Ces évolutions témoignent d’un engagement collectif, constructeurs et régulateurs réunis, pour limiter l’impact des transports sur la qualité de l’air. Un effort qui, à chaque étape, réclame des investissements et une remise à plat des méthodes de production.
Impact de la norme Euro 6 sur l’environnement et l’économie
Réduction des émissions polluantes
Depuis sa mise en œuvre, la norme Euro 6 a permis une chute rapide et concrète des émissions de NOx et de particules fines. Dans les grandes villes européennes, la qualité de l’air s’est nettement améliorée. Les maladies respiratoires et cardiovasculaires, souvent aggravées par la pollution automobile, reculent peu à peu. Les zones à faibles émissions (ZFE) instaurées dans plusieurs agglomérations limitent l’accès des véhicules les plus polluants, accélérant l’adoption de modèles plus respectueux de l’environnement.
Conséquences économiques
Pour les constructeurs, se conformer à Euro 6 a nécessité d’ouvrir des budgets colossaux en recherche et développement. Ces investissements se retrouvent logiquement dans le prix des voitures neuves. Acheter un véhicule répondant à la norme Euro 6 coûte plus cher, mais c’est aussi le prix d’une technologie plus propre. Cette période d’adaptation stimule aussi la créativité : nouveaux moteurs, solutions hybrides, innovations en tout genre naissent de cette pression réglementaire.
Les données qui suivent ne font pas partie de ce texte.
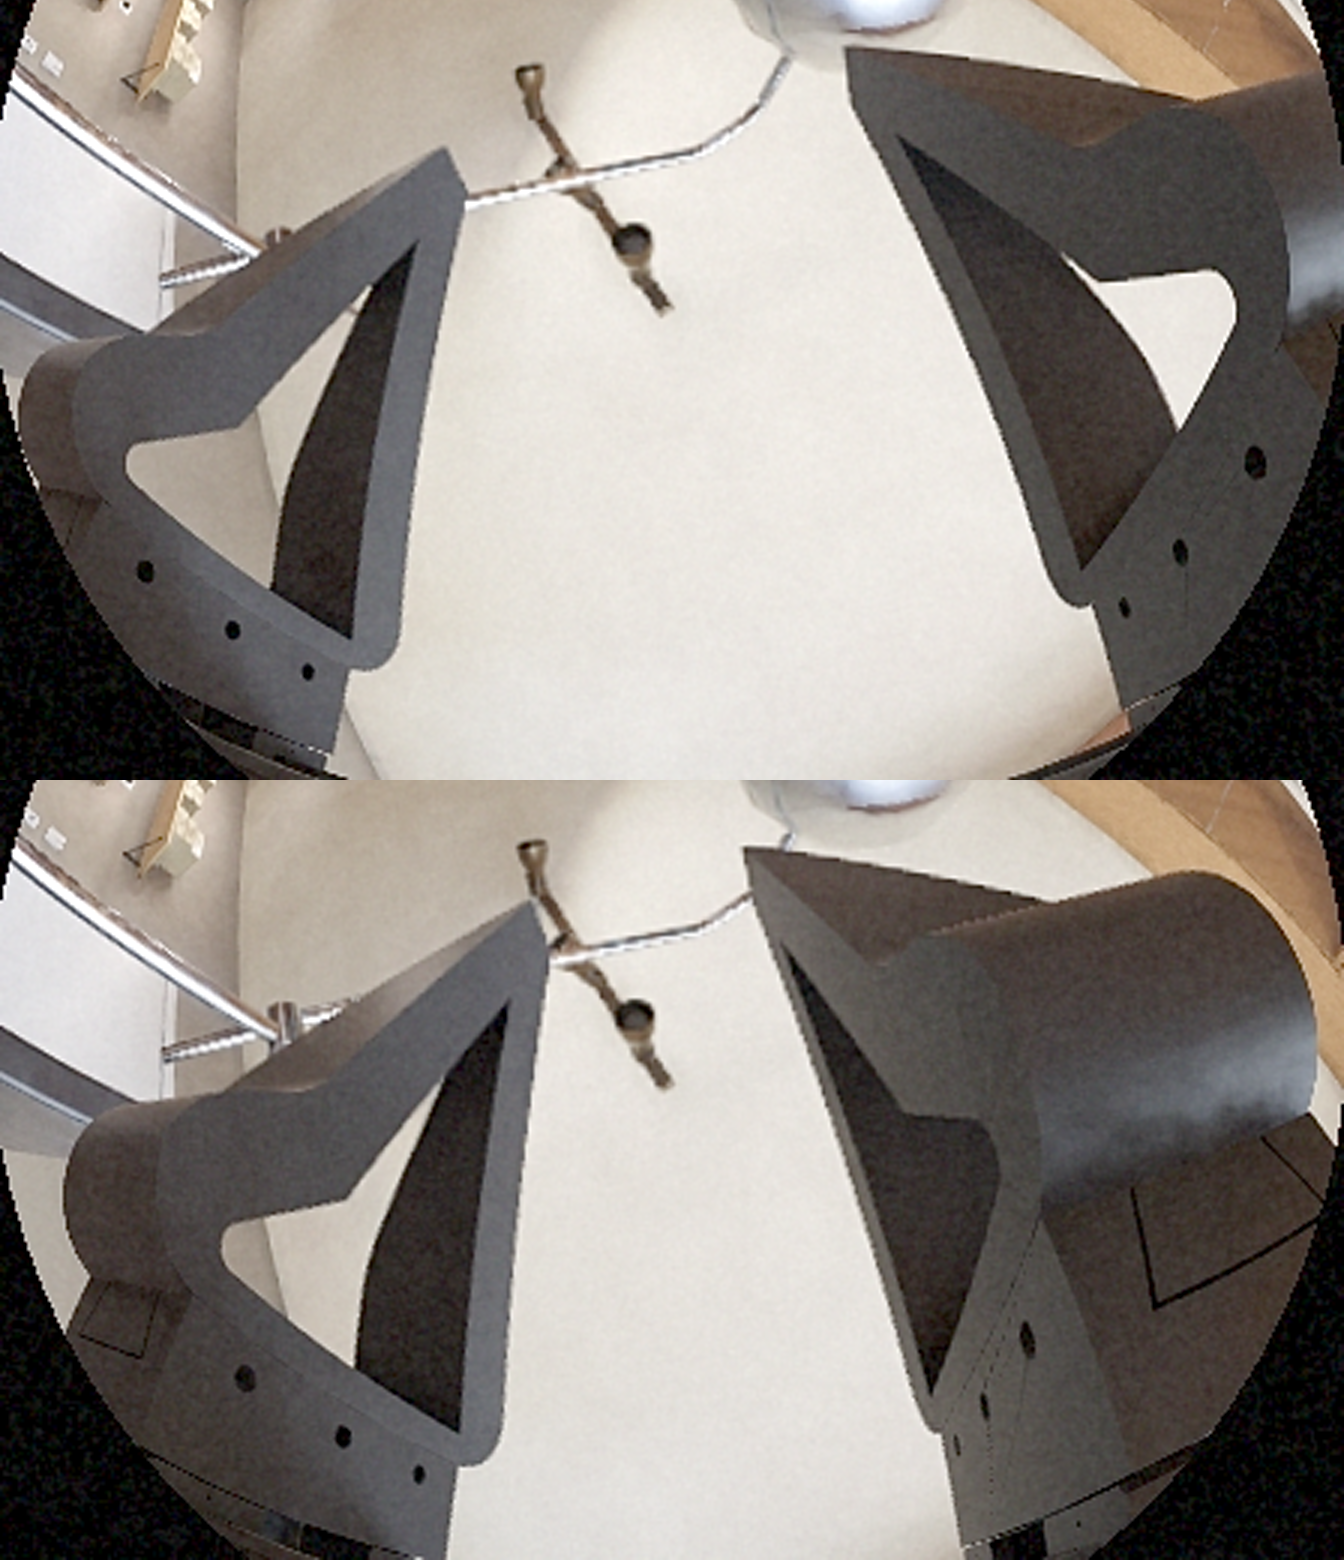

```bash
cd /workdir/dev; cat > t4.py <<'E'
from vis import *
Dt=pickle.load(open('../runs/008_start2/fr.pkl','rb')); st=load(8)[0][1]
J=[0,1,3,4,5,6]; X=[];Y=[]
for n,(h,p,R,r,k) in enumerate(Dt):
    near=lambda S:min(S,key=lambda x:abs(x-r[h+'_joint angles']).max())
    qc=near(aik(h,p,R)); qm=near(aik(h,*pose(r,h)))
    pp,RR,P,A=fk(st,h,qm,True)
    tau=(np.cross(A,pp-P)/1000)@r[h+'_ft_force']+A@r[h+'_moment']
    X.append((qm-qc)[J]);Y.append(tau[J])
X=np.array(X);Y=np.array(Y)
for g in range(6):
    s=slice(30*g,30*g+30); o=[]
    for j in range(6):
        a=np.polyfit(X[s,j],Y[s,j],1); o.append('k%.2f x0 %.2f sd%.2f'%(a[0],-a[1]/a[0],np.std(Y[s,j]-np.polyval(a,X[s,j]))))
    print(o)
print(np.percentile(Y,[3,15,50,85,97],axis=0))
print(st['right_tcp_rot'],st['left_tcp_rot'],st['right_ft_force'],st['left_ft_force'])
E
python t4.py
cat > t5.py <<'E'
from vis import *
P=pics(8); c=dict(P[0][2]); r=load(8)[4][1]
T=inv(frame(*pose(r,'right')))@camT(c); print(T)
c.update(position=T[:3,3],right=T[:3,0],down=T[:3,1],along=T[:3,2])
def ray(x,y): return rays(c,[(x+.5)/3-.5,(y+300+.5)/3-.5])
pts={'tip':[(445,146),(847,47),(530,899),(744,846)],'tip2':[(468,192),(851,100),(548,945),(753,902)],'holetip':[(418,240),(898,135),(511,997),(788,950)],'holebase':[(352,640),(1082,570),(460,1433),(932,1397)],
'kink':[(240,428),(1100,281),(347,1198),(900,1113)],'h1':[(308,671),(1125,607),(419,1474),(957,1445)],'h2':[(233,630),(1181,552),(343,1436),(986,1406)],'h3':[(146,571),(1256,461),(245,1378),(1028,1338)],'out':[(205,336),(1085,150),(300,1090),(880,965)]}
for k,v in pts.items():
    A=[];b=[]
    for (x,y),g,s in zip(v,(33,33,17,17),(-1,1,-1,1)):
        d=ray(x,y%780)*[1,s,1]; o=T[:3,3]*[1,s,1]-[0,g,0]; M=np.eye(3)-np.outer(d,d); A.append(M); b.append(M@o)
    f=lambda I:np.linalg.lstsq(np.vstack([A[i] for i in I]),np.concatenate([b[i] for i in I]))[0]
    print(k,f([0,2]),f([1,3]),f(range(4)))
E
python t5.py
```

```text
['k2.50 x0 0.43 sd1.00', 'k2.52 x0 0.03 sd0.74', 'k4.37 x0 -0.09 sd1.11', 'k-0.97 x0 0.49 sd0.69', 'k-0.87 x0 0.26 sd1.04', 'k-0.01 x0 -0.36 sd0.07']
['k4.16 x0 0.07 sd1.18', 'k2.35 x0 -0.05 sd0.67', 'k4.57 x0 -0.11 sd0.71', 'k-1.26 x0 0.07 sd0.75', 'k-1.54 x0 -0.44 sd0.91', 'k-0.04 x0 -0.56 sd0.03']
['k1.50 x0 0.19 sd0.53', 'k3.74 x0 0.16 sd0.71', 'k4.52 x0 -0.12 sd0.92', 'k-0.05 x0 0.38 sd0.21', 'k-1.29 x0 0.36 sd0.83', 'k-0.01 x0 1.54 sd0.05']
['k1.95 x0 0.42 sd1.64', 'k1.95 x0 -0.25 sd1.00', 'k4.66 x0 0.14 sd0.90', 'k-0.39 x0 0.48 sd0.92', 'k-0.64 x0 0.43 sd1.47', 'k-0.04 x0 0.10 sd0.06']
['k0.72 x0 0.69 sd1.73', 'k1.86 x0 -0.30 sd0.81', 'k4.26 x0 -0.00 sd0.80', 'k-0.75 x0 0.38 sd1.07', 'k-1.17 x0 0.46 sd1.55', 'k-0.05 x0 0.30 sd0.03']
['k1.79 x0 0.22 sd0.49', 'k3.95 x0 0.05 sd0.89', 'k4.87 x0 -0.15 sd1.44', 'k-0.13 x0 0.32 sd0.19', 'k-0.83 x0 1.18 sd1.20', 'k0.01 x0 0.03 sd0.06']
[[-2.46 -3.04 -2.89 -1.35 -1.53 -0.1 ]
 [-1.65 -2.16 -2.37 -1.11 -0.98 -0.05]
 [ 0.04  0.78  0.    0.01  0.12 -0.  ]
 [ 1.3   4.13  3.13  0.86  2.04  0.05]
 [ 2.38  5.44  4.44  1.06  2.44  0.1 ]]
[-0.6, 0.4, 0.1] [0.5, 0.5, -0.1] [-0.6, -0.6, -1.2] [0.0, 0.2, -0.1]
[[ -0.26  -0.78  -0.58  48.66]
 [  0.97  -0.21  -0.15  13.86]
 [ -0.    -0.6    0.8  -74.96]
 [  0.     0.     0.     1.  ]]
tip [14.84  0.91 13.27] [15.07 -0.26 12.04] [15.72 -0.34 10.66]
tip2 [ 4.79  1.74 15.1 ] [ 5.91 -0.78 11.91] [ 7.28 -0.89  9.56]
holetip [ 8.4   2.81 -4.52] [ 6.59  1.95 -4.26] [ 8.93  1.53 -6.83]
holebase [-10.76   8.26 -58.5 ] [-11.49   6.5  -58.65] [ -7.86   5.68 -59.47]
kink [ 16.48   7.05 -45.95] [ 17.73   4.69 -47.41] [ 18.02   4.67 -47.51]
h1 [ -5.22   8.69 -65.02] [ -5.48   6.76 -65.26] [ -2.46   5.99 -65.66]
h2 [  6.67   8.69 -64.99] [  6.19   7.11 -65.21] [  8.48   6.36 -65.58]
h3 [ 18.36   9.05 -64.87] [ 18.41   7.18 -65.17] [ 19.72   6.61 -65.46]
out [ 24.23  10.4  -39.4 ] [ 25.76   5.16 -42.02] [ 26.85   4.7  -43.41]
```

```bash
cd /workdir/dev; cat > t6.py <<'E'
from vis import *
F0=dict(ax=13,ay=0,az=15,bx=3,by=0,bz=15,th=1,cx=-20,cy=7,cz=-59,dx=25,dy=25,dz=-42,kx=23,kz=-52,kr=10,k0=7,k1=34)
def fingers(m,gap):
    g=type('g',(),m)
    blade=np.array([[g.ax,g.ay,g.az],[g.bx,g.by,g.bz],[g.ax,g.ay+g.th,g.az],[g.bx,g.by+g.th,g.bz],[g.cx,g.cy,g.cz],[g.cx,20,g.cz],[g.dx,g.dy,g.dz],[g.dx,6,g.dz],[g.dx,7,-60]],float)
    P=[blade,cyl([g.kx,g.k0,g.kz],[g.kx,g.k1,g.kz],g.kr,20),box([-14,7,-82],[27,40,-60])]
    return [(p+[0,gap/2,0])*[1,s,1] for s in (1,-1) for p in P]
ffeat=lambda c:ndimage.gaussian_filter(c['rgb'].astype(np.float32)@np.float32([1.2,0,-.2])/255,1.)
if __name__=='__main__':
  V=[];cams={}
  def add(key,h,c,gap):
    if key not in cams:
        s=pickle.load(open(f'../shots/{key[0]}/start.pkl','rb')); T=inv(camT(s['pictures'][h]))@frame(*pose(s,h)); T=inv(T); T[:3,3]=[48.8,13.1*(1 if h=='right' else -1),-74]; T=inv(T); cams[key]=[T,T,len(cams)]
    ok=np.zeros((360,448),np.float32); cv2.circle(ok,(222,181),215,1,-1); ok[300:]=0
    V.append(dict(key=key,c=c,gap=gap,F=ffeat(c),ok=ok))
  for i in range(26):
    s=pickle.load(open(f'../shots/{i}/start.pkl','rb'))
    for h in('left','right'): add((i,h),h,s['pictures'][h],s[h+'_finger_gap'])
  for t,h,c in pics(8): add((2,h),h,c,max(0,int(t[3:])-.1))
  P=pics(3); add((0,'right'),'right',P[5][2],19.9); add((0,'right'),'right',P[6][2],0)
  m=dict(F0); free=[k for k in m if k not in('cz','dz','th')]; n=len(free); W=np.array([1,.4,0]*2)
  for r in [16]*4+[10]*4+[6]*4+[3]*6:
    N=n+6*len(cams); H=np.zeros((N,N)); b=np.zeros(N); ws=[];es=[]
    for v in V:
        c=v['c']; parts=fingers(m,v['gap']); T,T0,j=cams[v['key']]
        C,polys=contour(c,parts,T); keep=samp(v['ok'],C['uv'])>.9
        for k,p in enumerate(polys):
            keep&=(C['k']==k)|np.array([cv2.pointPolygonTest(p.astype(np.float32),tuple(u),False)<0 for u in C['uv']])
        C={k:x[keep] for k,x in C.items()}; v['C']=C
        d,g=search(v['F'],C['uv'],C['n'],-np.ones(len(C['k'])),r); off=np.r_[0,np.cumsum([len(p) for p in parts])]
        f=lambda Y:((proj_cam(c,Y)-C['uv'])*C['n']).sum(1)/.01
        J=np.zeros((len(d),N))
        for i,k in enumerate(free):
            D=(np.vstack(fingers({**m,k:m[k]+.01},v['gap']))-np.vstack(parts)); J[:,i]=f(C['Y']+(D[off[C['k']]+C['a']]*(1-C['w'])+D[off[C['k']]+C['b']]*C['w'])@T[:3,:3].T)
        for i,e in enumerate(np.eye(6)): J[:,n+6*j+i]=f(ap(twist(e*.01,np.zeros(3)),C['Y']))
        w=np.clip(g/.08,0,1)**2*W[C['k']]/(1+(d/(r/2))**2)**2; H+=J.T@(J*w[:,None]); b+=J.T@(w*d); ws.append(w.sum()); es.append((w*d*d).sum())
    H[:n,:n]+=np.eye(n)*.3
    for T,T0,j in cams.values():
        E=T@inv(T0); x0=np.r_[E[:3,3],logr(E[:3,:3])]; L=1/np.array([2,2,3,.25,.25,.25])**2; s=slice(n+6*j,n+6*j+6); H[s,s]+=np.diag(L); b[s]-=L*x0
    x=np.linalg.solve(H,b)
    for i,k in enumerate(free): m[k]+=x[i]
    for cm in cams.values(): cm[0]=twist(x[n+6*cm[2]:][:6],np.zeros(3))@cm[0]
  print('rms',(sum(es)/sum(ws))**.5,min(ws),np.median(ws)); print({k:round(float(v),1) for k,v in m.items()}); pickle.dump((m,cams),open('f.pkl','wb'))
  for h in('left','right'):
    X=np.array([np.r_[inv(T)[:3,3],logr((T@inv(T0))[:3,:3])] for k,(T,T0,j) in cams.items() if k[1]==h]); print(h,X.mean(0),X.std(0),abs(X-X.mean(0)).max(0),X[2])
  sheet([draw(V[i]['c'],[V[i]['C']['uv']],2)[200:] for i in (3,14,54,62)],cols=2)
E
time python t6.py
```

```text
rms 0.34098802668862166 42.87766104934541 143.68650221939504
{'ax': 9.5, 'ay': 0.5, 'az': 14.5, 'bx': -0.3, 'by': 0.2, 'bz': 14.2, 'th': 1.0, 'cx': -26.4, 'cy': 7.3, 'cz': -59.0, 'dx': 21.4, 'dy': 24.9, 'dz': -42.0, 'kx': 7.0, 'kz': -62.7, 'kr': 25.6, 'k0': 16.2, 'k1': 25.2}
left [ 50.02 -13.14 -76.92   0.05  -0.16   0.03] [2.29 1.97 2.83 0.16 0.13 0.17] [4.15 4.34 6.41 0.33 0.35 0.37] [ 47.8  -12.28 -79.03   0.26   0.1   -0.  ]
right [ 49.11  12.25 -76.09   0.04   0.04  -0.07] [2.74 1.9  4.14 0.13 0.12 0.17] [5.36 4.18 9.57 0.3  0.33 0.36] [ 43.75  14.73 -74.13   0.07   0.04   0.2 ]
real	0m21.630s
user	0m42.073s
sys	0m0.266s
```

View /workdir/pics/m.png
Vignette Crit’Air et restrictions de circulation
La vignette Crit’Air permet de distinguer d’un coup d’œil les véhicules selon leur niveau d’émission. Elle facilite l’application des restrictions dans les ZFE, où les modèles classés Crit’Air 4 et 5 voient leur accès limité, voire interdit. Cette classification accélère le renouvellement du parc automobile. Les propriétaires de véhicules anciens, souvent plus polluants, n’ont parfois d’autre choix que de passer à un modèle plus récent ou moins émetteur, contribuant à une mobilité plus responsable.
Perspectives futures
À l’horizon 2030, le secteur automobile se prépare à franchir une nouvelle étape avec l’application de la norme Euro 7. Les exigences seront encore plus strictes, poussant les motoristes à inventer des solutions toujours plus performantes. Une trajectoire qui ne laisse guère de place à l’immobilisme, et qui annonce une décennie de transformation profonde pour l’industrie et pour nos villes.